Jonny Gamet: What’s up Bruin Nation! Jonny Gamet and Coach Tony Miller on the What’s Bruin podcast, and we have with us Coach Burton Uwarow of the men’s basketball team joining us. Today we’re going to talk about another topic in our summer series that we’ve been doing.

Coach, I know you came onto the program this last year, but you’re no stranger to the bench in basketball both at the high school level and now at the college level. This is something that I think a lot of coaches talk about, but even before the show you were talking about how some coaches don’t really get the idea of building a team culture or having a culture around your basketball program. You know so many guys see the X’s and O’s of it. And for them it’s all about winning. It’s all about championships and those kinds of things. And they don’t really think about how there are ancillary things that make a program successful on the court and also successful off the court.

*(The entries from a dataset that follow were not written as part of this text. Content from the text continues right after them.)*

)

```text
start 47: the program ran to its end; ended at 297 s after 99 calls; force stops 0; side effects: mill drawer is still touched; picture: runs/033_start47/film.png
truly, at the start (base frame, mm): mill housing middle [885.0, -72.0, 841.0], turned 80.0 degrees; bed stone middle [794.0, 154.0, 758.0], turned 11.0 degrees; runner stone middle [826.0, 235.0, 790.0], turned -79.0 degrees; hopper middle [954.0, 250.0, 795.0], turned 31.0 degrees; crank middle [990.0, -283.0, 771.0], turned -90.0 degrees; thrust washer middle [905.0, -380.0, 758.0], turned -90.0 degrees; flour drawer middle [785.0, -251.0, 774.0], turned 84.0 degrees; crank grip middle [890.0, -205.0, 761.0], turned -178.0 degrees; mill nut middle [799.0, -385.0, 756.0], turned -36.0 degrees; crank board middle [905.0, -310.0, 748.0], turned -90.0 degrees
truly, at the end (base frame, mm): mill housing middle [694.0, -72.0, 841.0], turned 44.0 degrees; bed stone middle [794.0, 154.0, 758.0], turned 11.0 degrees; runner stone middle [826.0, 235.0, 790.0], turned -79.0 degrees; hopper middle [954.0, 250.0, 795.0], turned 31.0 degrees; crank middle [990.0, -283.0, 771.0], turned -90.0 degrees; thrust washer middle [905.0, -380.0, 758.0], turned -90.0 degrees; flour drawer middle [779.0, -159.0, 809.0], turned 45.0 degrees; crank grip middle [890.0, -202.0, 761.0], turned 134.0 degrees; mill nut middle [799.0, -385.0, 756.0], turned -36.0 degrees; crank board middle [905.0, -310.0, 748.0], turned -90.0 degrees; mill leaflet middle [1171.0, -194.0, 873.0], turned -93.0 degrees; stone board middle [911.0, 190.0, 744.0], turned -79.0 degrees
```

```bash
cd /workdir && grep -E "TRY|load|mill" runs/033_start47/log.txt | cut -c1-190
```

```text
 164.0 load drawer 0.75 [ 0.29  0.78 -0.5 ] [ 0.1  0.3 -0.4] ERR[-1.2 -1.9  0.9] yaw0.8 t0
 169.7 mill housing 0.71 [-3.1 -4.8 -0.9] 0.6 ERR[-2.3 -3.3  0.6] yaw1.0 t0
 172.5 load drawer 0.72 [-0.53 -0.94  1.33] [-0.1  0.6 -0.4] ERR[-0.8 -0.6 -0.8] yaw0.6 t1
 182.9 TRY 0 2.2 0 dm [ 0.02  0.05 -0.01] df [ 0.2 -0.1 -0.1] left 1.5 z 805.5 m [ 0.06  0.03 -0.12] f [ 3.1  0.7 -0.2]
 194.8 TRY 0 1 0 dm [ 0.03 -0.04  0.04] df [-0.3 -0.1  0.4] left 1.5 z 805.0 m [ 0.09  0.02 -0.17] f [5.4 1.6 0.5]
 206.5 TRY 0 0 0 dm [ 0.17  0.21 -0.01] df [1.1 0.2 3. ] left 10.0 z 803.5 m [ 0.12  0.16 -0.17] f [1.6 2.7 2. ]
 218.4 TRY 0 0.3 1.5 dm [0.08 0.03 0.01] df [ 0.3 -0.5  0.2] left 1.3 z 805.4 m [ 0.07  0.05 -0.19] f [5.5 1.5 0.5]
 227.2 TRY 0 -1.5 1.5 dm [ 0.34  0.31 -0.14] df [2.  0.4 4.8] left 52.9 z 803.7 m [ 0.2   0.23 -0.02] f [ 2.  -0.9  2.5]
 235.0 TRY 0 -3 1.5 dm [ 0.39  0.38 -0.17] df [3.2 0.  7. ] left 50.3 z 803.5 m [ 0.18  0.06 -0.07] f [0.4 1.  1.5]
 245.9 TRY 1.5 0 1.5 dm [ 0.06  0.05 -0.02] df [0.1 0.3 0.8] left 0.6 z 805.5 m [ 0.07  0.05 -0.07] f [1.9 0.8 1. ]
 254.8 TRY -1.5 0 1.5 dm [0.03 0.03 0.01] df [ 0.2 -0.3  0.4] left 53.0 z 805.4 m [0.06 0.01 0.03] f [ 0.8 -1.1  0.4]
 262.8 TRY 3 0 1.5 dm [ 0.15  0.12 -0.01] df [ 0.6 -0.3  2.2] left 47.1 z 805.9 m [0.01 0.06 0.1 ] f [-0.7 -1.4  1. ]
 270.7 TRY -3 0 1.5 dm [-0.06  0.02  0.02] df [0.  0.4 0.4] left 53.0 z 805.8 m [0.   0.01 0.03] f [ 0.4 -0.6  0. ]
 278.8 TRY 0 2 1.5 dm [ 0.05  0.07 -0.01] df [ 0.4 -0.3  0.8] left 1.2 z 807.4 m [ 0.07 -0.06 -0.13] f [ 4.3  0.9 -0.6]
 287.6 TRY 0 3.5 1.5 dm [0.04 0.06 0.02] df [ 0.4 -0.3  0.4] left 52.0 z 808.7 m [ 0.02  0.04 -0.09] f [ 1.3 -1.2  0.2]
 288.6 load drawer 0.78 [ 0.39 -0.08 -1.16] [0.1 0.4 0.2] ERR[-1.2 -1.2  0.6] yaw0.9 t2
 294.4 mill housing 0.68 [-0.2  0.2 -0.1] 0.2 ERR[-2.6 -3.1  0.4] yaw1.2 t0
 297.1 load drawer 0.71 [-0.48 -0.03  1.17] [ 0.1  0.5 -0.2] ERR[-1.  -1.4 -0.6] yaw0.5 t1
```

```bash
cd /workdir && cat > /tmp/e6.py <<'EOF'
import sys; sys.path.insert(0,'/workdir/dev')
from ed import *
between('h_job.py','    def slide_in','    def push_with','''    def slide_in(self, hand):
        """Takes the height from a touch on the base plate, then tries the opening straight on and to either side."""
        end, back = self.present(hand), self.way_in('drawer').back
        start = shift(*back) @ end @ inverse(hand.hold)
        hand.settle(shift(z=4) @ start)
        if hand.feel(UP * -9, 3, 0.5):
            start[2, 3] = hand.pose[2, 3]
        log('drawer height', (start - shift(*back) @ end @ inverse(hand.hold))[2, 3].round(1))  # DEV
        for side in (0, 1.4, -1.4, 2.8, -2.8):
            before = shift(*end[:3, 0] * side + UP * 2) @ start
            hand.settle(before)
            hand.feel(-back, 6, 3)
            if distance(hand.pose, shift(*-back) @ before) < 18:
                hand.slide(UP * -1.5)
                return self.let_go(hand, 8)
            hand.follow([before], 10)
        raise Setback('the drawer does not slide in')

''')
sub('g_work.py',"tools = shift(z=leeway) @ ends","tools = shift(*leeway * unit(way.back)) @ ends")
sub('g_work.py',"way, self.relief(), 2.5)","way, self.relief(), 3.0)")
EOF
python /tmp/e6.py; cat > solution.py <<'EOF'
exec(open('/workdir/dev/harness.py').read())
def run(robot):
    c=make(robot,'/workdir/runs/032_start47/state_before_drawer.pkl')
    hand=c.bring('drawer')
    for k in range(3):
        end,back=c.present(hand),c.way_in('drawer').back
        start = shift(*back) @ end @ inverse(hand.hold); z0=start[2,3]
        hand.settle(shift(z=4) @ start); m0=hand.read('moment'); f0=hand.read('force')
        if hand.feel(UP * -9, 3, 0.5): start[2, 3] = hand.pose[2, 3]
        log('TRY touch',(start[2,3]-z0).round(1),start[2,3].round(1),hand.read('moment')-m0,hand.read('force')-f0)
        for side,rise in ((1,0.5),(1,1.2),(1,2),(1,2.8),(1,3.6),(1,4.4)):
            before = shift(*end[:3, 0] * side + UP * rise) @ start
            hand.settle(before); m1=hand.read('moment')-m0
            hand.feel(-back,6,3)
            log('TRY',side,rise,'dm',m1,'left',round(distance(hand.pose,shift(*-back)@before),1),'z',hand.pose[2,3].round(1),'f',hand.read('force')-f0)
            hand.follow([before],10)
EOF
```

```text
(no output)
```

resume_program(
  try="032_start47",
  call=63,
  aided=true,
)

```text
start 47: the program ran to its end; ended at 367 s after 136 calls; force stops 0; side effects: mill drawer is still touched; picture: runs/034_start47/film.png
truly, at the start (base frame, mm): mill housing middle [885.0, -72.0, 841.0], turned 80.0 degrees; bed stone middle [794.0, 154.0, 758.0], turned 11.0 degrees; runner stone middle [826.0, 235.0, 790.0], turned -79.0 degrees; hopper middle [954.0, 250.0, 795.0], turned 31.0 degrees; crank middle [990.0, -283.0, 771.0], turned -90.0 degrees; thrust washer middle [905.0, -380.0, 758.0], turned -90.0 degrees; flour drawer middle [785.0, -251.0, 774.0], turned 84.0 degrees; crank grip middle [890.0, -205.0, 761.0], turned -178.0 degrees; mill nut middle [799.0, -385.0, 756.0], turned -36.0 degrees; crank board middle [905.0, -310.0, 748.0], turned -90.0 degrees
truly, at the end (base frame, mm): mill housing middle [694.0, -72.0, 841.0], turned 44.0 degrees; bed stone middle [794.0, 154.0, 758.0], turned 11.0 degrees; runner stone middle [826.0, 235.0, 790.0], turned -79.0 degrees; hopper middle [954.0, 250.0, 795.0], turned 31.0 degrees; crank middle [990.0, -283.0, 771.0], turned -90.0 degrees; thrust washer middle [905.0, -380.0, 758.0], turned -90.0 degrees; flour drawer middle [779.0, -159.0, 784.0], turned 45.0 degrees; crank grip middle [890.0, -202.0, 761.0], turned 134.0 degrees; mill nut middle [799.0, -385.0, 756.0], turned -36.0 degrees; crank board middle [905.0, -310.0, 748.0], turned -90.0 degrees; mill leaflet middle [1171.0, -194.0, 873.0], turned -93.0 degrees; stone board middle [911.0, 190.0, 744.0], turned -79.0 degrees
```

So today, Coach Uwarow is going to talk with us about some of the aspects of building the team culture, and Coach Miller’s going chime into it as well. But Coach, maybe just to start off the discussion, we have a lot of coaches who listen to this, student athletes, players, parents. So from your perspective as a coach, what is this idea? What is this culture that we talk about, particularly for basketball?

What is team culture?

Coach Burton Uwarow: Well, before we went on the air, I was telling you about a coach who was getting ready to go into his first year of coaching, and it really just stems from that old quote: “People don’t care what you know until they know how much you care.” That’s where your culture really needs to start. And it’s really—I think especially at our level and at the school that we’re at—it’s probably 75 percent of what’s really important more than the 25 percent X’s and O’s. And the teams that you see like the Boston Celtics that overachieve—all of Brad Stevens’s teams have probably overachieved from the time he was at Butler—Quentin Snider’s team this year with the Utah Jazz, one of the reasons why they overachieve is because of the culture that they have. They’re able to do things because they bought into what they’re doing together.

And so that really leads to my definition. Your culture is really your vision for your program. It needs to be a subset like my culture needs to match with what my school is. My culture can’t be something else. It can’t be an island unto itself. So it has to be a vision that they can buy into, where if they’re going to make a choice, it’s the filter through which all their choices should come. So if they’re doing things off the court, in their classroom, at home, away from school, with their girlfriend, anything like that—it is everything that happens on and off the court, and what you allow and what you won’t allow. So I think that’s a really good place to start with the definition of culture. We could spend an hour talking about it, but for the purposes of this program, I think that’s what culture means.

Why is team culture often overlooked?

Coach Tony Miller: Before we get into the practical things you could do to help build the culture, can you maybe talk about why you think culture is often overlooked by coaches? Jonny kind of touched on it in the beginning, but from your perspective why is it often overlooked or maybe why is it not done well, whether that’s on the high school level or on the college level?

 

Coach Burton Uwarow: I think the reason that it’s overlooked is usually we coach how we were coached. And while culture has been a part of things in the business world for a long time—for the past 30 years it’s been a buzzword in the business world—it has not been a buzzword in the coaching world until probably the last seven or eight years. And I think a lot of coaches just aren’t used to that being a part of of what they need to prepare for.

I think the reason why it’s not done well is because it takes a lot of time, and people are fooled into believing the X’s and O’s are the most important thing of coaching. They see the things that are celebrated on social media or on ESPN, and cultural things are not celebrated near as much as things that you see (highlights, things like that).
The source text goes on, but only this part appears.